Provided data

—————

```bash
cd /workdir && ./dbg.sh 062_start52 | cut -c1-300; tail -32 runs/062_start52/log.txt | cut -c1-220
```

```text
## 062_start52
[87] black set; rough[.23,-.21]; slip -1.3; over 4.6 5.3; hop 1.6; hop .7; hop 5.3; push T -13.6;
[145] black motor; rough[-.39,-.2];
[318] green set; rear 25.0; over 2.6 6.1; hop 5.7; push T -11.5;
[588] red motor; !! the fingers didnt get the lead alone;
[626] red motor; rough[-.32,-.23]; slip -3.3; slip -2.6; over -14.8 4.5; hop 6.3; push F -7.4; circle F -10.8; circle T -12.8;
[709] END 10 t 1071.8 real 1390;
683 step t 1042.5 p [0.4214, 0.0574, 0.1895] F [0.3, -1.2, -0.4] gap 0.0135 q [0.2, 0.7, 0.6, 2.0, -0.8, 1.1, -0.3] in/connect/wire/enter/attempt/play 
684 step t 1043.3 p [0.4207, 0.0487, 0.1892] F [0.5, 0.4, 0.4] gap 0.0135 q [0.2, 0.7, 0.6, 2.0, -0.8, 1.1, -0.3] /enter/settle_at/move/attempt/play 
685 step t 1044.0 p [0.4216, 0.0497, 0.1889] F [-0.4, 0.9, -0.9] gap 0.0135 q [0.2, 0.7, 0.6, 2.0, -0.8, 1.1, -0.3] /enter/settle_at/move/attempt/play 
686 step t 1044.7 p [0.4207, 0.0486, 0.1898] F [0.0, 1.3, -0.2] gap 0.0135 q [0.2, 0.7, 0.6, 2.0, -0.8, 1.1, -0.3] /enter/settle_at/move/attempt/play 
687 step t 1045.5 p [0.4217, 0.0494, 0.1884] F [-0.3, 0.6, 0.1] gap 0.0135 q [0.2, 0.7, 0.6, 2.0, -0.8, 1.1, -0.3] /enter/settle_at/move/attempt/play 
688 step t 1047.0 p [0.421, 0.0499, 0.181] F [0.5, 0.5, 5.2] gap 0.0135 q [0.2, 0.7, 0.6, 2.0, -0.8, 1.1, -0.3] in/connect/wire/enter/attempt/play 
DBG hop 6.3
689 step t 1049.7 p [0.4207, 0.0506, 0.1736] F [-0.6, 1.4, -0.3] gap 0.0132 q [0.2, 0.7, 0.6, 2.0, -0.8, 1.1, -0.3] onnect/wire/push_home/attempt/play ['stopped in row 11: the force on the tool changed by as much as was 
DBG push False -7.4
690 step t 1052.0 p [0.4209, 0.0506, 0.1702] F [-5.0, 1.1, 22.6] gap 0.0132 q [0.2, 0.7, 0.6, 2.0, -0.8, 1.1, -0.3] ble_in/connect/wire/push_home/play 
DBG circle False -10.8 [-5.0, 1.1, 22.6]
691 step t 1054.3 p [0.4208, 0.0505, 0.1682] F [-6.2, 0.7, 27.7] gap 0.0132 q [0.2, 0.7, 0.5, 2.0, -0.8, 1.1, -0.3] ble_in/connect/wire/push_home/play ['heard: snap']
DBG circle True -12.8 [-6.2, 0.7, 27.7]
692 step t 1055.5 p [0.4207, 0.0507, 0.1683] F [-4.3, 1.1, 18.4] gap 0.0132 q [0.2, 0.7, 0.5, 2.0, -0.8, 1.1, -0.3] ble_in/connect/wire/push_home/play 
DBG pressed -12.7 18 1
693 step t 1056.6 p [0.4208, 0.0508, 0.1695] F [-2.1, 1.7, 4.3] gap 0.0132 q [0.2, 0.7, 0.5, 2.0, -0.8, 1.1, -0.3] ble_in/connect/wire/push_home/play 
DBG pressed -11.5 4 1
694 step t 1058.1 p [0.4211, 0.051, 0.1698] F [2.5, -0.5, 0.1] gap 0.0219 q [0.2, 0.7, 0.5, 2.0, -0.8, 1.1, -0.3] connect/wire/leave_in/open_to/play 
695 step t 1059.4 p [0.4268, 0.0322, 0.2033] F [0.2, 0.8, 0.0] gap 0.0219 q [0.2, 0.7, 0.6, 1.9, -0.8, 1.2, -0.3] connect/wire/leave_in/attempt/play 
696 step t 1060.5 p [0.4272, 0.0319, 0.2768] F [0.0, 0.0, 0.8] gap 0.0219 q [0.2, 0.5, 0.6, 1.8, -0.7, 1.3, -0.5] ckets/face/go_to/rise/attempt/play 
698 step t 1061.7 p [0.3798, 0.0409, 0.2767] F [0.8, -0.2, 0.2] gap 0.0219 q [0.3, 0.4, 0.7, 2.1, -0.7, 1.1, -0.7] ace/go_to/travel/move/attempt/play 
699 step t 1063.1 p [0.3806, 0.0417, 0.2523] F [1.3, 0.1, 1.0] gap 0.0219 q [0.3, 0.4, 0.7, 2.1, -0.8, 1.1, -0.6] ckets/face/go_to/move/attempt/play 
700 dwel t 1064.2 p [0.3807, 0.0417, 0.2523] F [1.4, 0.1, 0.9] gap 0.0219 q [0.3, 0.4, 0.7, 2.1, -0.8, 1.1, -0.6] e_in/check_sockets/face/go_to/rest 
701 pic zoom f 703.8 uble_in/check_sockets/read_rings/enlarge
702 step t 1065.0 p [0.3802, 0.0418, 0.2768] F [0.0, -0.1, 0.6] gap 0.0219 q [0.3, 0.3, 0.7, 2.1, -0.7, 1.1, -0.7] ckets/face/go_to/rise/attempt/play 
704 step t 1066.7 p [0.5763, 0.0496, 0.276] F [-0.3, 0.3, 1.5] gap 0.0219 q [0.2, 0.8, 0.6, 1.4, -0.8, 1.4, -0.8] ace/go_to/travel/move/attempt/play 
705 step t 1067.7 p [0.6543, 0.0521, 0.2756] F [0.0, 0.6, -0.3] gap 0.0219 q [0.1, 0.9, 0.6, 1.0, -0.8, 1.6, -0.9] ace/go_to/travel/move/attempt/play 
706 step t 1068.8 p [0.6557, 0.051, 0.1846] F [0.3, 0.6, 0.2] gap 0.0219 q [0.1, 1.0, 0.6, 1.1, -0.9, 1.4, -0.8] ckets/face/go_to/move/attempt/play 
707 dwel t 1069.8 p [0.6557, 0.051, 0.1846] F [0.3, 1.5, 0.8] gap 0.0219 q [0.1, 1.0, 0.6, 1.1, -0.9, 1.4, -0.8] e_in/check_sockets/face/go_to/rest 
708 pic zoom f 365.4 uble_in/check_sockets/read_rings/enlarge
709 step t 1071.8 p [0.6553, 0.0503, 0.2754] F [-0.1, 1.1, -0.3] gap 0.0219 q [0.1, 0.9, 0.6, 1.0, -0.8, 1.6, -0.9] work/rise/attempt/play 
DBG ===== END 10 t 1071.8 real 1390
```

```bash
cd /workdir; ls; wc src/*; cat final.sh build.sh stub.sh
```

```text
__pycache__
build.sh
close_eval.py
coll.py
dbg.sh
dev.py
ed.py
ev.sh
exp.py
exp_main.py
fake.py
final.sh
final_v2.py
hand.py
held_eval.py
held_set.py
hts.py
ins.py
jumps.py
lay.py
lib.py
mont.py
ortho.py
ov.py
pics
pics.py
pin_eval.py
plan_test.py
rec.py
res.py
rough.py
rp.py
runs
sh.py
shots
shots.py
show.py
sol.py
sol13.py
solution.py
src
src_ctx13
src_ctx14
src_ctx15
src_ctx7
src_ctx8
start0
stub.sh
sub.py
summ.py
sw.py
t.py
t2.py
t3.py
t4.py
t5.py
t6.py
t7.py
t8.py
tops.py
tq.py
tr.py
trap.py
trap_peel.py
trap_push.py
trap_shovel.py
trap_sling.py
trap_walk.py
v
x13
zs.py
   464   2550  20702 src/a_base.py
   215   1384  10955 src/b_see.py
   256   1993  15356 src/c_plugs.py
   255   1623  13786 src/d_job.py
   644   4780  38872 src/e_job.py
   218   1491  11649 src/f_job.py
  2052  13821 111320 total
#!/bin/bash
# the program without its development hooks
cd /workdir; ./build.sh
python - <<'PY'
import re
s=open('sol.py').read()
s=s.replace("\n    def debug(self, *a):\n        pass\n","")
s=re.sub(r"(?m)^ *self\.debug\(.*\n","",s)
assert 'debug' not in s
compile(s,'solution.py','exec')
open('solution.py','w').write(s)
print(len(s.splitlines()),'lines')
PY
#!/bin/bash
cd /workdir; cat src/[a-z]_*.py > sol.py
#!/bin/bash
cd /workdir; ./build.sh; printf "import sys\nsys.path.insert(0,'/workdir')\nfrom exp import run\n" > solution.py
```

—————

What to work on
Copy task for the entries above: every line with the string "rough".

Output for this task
[87] black set; rough[.23,-.21]; slip -1.3; over 4.6 5.3; hop 1.6; hop .7; hop 5.3; push T -13.6;
[145] black motor; rough[-.39,-.2];
[626] red motor; rough[-.32,-.23]; slip -3.3; slip -2.6; over -14.8 4.5; hop 6.3; push F -7.4; circle F -10.8; circle T -12.8;
rough.py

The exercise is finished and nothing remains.